08-11-2017

Bart van Tongeren oud - algemeen deken NOvA

"Recht op toegang tot het recht"

Het eindrapport van de Commissie Van der Meer heeft het nodige stof doen opwaaien. En terecht, de conclusies liegen er niet om en zijn keihard.

Het is een bevestiging van hetgeen de advocatuur al jaren roept en door het departement nog steeds niet wordt erkend: de toegang tot het recht voor de meest kwetsbare rechtzoekenden staat ernstig onder druk. Het waarborgen van een duurzaam, toekomstbestendig stelsel van gefinancierde rechtsbijstand vraagt nu om een investering van circa € 125 miljoen. Hoe duidelijk wilt u het hebben?

Dat het ministerie als stelselverantwoordelijke heeft aangegeven dat dit geld er naar verwachting niet komt, betekent natuurlijk niet dat de advocatuur dan zelf een oplossing moet bieden voor dit probleem waarvoor de overheid verantwoordelijk is. De overheid moet immers de toegang tot het recht waarborgen. Het voorstel van advocaat Bert van Mieghem in het NRC-artikel Dure advocaat moet ook pro deo werken gaat hier geheel aan voorbij en is bovendien niet houdbaar. Elke commerciële advocaat vijf pro deo-zaken per jaar laten doen is een druppel op een gloeiende plaat en gaat ook geheel voorbij aan de vraag of de rechtzoekende daarmee gebaat is. Deze rechtzoekende wordt namelijk geheel overgeleverd aan de goede wil van de vermogende advocaat. Heeft die zijn vijf jaarlijkse zaken gedaan, dan is de deur weer dicht. En wat gebeurt er vervolgens, op zoek naar de volgende barmhartige advocaat?

Daar komt bij dat terecht aan de toevoegingsadvocaten hoge eisen worden gesteld via inschrijvingsvoorwaarden bij de Raad voor Rechtsbijstand.
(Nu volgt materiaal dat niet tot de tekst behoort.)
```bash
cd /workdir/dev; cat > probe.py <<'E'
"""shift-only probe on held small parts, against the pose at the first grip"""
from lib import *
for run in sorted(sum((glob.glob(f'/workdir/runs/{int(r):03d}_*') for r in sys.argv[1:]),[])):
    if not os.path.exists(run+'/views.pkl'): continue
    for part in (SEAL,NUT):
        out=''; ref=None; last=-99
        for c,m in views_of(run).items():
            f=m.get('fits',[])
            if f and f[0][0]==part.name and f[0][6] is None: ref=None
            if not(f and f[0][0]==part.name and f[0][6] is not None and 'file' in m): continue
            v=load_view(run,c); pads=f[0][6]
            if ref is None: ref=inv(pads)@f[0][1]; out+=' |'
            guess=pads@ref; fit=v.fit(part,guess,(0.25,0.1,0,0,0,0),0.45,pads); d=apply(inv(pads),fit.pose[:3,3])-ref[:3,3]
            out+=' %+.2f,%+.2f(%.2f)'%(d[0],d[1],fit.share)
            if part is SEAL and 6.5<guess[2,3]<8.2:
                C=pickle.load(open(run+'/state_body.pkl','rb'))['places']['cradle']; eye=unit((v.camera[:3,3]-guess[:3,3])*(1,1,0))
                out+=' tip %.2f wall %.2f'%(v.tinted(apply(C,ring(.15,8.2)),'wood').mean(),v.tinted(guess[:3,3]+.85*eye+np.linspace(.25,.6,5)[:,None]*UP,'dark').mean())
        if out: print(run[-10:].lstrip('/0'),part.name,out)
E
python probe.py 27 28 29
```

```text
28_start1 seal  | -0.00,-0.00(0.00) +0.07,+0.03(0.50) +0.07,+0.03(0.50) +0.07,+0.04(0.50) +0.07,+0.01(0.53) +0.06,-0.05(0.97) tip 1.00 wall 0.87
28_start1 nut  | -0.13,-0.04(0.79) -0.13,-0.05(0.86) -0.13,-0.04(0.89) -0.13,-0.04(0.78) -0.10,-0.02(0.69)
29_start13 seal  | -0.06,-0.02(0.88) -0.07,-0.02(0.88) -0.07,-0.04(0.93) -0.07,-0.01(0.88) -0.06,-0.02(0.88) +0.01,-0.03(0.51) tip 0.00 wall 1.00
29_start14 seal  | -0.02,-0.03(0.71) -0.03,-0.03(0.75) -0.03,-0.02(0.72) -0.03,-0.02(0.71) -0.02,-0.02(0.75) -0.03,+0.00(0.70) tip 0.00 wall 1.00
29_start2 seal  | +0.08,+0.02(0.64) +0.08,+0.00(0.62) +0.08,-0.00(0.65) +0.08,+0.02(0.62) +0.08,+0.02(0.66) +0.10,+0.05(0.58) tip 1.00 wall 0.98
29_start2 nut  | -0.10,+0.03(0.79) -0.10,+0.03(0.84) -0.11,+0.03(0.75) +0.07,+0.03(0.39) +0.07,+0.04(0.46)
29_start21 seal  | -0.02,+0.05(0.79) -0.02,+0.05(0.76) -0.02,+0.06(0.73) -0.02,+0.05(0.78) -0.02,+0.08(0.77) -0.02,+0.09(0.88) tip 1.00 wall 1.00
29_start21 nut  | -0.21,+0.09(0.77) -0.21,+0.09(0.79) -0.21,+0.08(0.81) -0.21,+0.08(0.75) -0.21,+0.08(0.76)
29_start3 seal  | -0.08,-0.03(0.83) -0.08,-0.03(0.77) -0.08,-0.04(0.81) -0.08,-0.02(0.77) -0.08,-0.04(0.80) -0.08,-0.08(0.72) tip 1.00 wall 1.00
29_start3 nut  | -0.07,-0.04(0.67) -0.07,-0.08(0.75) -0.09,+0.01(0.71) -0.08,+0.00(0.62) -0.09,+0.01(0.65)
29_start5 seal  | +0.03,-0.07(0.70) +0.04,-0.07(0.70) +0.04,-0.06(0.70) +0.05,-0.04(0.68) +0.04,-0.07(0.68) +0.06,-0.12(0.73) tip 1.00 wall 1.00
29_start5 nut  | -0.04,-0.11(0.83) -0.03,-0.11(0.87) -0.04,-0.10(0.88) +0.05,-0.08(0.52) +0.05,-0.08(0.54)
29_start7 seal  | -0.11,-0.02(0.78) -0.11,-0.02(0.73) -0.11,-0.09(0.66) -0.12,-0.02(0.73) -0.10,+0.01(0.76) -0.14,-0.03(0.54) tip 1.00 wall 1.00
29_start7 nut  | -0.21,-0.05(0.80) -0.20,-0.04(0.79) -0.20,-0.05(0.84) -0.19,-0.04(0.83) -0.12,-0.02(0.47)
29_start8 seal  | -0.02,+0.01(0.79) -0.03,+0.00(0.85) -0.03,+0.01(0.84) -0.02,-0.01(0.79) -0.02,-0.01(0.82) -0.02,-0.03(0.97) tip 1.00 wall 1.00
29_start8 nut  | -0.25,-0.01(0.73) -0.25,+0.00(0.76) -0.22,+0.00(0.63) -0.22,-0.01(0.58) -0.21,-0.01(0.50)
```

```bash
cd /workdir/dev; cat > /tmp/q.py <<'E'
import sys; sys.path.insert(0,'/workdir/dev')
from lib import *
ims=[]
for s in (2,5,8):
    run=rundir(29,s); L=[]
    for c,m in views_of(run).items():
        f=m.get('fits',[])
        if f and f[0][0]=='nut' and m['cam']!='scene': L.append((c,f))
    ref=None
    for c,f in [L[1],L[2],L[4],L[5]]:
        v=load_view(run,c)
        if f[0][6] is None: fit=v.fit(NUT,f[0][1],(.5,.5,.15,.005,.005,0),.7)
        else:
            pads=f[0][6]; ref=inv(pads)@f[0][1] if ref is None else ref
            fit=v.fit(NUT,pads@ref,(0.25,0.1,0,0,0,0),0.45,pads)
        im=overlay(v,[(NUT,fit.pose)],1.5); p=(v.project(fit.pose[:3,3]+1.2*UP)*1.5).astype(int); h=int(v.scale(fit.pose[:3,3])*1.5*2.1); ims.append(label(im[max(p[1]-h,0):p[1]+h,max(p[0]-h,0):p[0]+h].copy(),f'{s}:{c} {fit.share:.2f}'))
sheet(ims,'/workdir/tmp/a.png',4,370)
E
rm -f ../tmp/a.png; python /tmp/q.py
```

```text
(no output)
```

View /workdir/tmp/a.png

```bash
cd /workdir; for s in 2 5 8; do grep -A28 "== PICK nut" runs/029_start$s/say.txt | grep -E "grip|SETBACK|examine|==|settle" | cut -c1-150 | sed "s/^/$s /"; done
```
De vraag is hoe deze kwaliteitsnormen worden gewaarborgd bij commerciële advocaten die vijf zaken per jaar zouden doen. Het antwoord spreekt voor zich; een commerciële advocaat kan simpelweg niet zomaar even een toevoegingszaak erbij doen en dat is maar goed ook. De toevoegingspraktijk is een volledig andere tak van sport dan de commerciële praktijk, zowel ten aanzien van het type cliënten als de soort zaken. Een minvermogende persoon uit een achterstandswijk heeft andere juridische problemen en verwoordt die naar alle waarschijnlijkheid ook een stuk minder welbespraakt dan een vermogend iemand met een hoge opleiding. Het verlenen van rechtsbijstand is geen kwestie van even switchen van locatie en je gebruikelijke juridische expertise inzetten. Het kunnen omgaan met verbaal en sociaal minder begaafden moet je leren, het voorkomt juridische ongelukken als je dat gelukt is. Het stelt dus ook hele andere eisen aan de inhoudelijke rechtsbijstandsverlening dan men in de commerciële praktijk gewend is. Zoals de Vereniging Sociale Advocatuur Nederland (VSAN) al jarenlang stelt, is het verlenen van gefinancierde rechtsbijstand een apart specialisme. Net zo goed als het verlenen van rechtshulp aan bedrijven werkzaam binnen een bepaalde bedrijfstak een specialisme is.

Ook wordt met het voorstel ten onrechte een tweedeling gecreëerd in de advocatuur. Of je bent kennelijk een toevoegingsadvocaat, of een commerciële advocaat. Dit onderscheid kan niet zo scherp worden gesteld. Veel advocaten hebben een gemengde praktijk. Met inkomsten uit betalende zaken vindt een kruissubsidiëring plaats met de niet-rendabele toevoegingspraktijk. De analyse dat de sociaal advocaat minder werkdruk heeft wanneer de welgestelde vakbroeders bijspringen, heeft niet per se een heilzaam gevolg. Want welke zaken blijven over voor wie? Wat is het criterium om af en toe eens een pro deo zaak te doen? Het moet immers wel een beetje leuk blijven en vooral ook niet teveel tijd kosten.

De toegang tot het recht is een groot goed. Het daarin deugdelijk voorzien draagt bij aan de instandhouding van een rechtvaardige en evenwichtige samenleving. Het is nu noodzaak de investering te leveren en financiële middelen vrij te maken. Het aankloppen bij andere departementen die een (extra) beroep op het stelsel teweegbrengen, zou een eerste stap in de goede richting zijn. Het is aan het ministerie om een adequate oplossing te bieden en niet aan de commerciële advocatuur om een schijn van een oplossing te bieden door terug te vallen op een soort liefdadigheid.